アフリカにおける後期ホモ属の進化
これは11月29日分の記事として掲載しておきます。取り上げるのが遅れましたが、アフリカにおける後期ホモ属の進化についての研究(Profico et al., 2016)が公表されました。ここでの後期ホモ属とは、脳容量の増大した、中期更新世以降に存在したホモ属を想定しています。この研究は、分類について議論があることも取り上げつつ、ネアンデルタール人(Homo neanderthalensis)と現生人類(Homo sapiens)の共通祖先としてハイデルベルゲンシス(Homo heidelbergensis)という種区分を採用しており、アフリカにおけるハイデルベルゲンシスの出現過程を検証しています。ハイデルベルゲンシスについては、形態学的に多様性が大きく一つの種に収まらないほどの変異幅があるとか(関連記事)、ハイデルベルゲンシスの正基準標本とされているマウエル(Mauer)の下顎骨は現生人類とネアンデルタール人の共通祖先と考えるにはあまりにも特殊化しているとか(関連記事)、指摘されています。
アフリカのホモ属の進化に関するこれまでの知見では、100万年前頃の人類化石がアフリカの最初期の(異論の余地のほぼない)ホモ属であるエルガスター(Homo ergaster)との形態学的類似性を示す一方で、中期更新世以降のイデルベルゲンシス(Homo heidelbergensis)と呼ばれている分類群とは頭蓋の形態が異なるため、不連続性が示唆されていました。これは、アフリカにおける90万~60万年前頃の人類化石記録の乏しさが要因になっていると考えられます。

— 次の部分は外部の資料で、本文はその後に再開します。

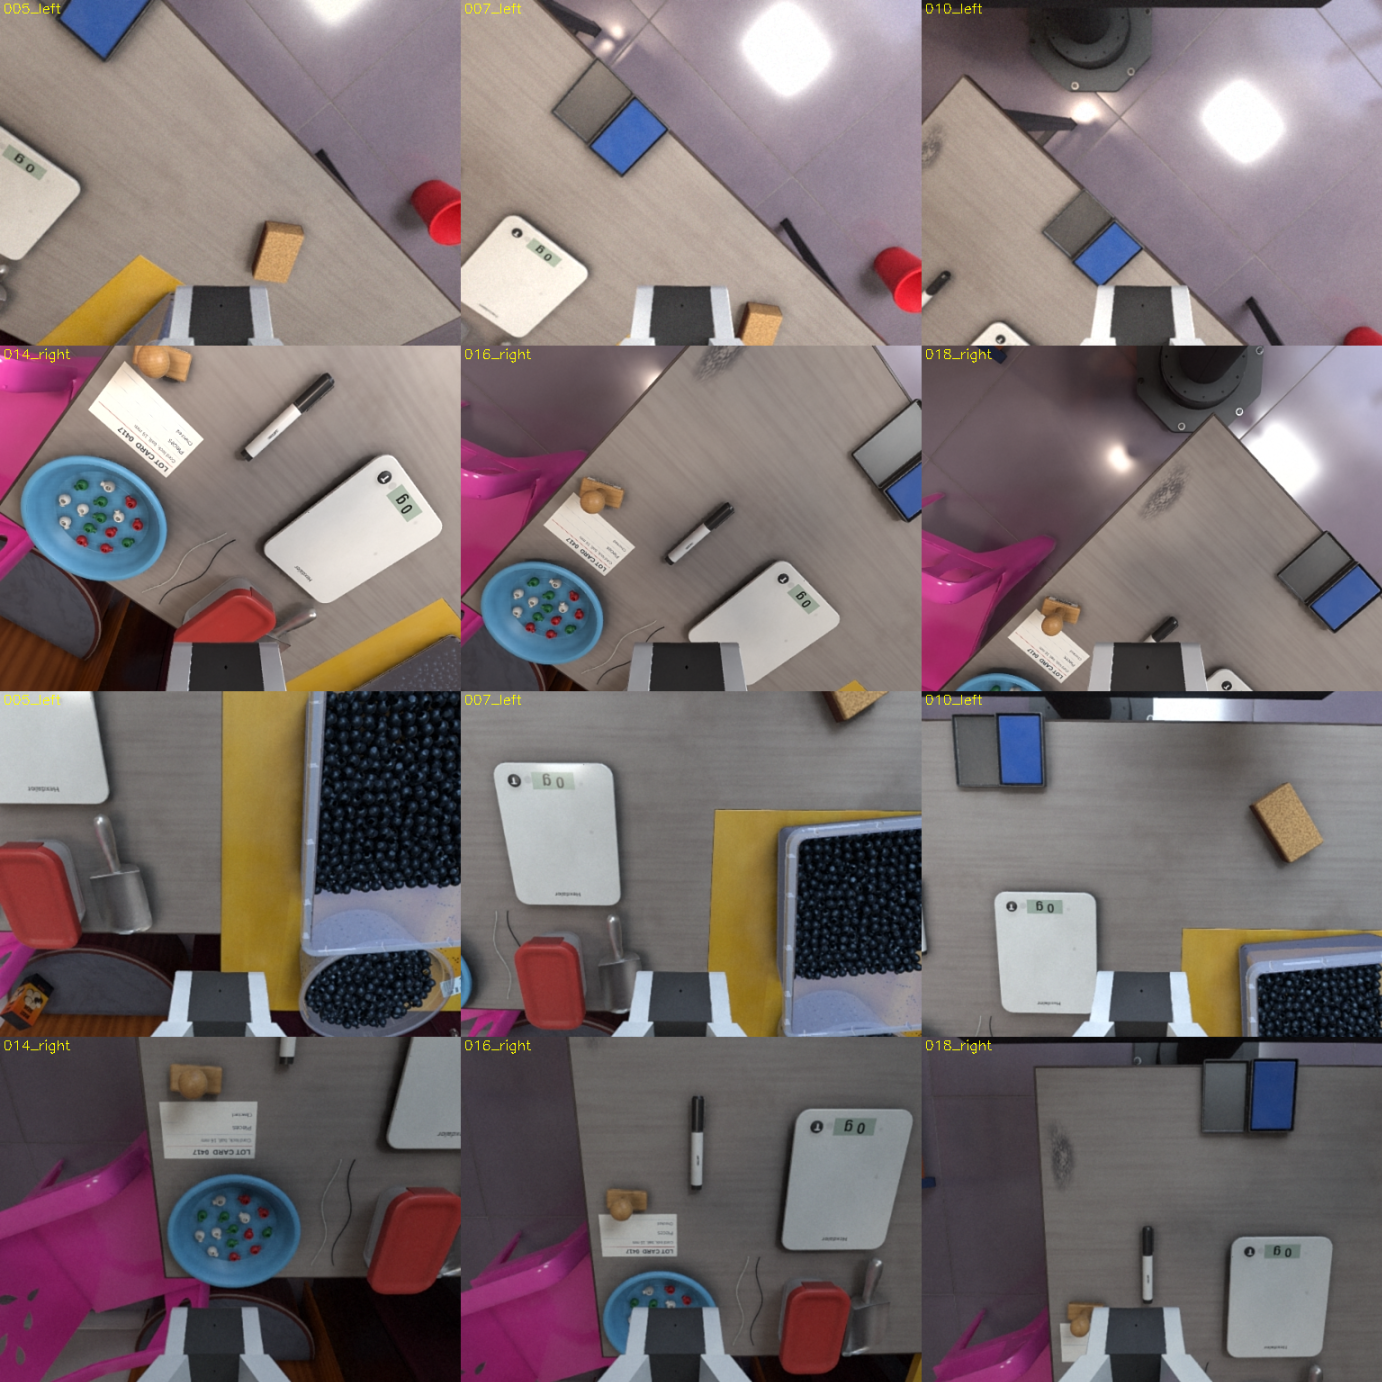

この研究は、アフリカにおけるホモ属化石の空白期間を埋めるものとして、エチオピアのアワッシュ川上流のメルカクンチュレ(Melka Kunture)層のゴンボレ2(Gombore II)遺跡で1973年と1975年に発見された2個の大きなホモ属の頭蓋断片を分析・比較しています。一方は部分的な左側頭頂であるメルカクンチュレ1(Melka Kunture 1)で、もう一方は側頭骨の右側であるメルカクンチュレ2(Melka Kunture 2)で、両者は同一個体のものだと推測されています。両頭蓋の年代は、875000±10000年前よりやや新しいのではないか、と推定されています。両頭蓋の比較対象は、更新世のホモ属化石です。
ゴンボレ2遺跡の2個の頭蓋は、エルガスターとハイデルベルゲンシスというアフリカのホモ属化石と比較して、頭蓋が顕著に厚く、むしろイタリアのセプラノ(Ceprano)遺跡で発見された前期もしくは中期更新世の頭蓋冠に似ている、と指摘されています。しかし、ゴンボレ2遺跡の2個の頭蓋が総合的に最もよく類似しているのは、アフリカのエルガスターおよびハイデルベルゲンシスで、ネアンデルタール人や現生人類とはもっと相違が大きくなる、と指摘されています。
この研究は、総合すると、ゴンボレ2遺跡の2個の頭蓋(おそらくは1個体のもの)は、アフリカにおけるエルガスターとハイデルベルゲンシスの間の形態学的な相違を埋めるものであり、80万年前頃にアフリカに出現したハイデルベルゲンシスがユーラシアへと拡散したのではないか、との見解を提示しています。ハイデルベルゲンシスという種区分の問題はさておくとして、ネアンデルタール人と現生人類(だけではないのでしょうが)の共通祖先系統としてのホモ属の分類群が80万年前頃までにアフリカに出現し、ユーラシアへと拡散した、との見解は、大まかにはじゅうらいの有力説の枠組みで把握できるでしょうし、近年の遺伝学の研究成果とも整合的だと思います(関連記事)。ただ、やはりアフリカにおける90万~60万年前頃の人類化石記録の乏しさという問題は残っており、この時期の新たな人類化石の発見が期待されます。
参考文献:
Profico A. et al.(2016): Filling the gap. Human cranial remains from Gombore II (Melka Kunture, Ethiopia; ca. 850 ka) and the origin of Homo heidelbergensis. Journal of Anthropological Sciences, 94, 41-63.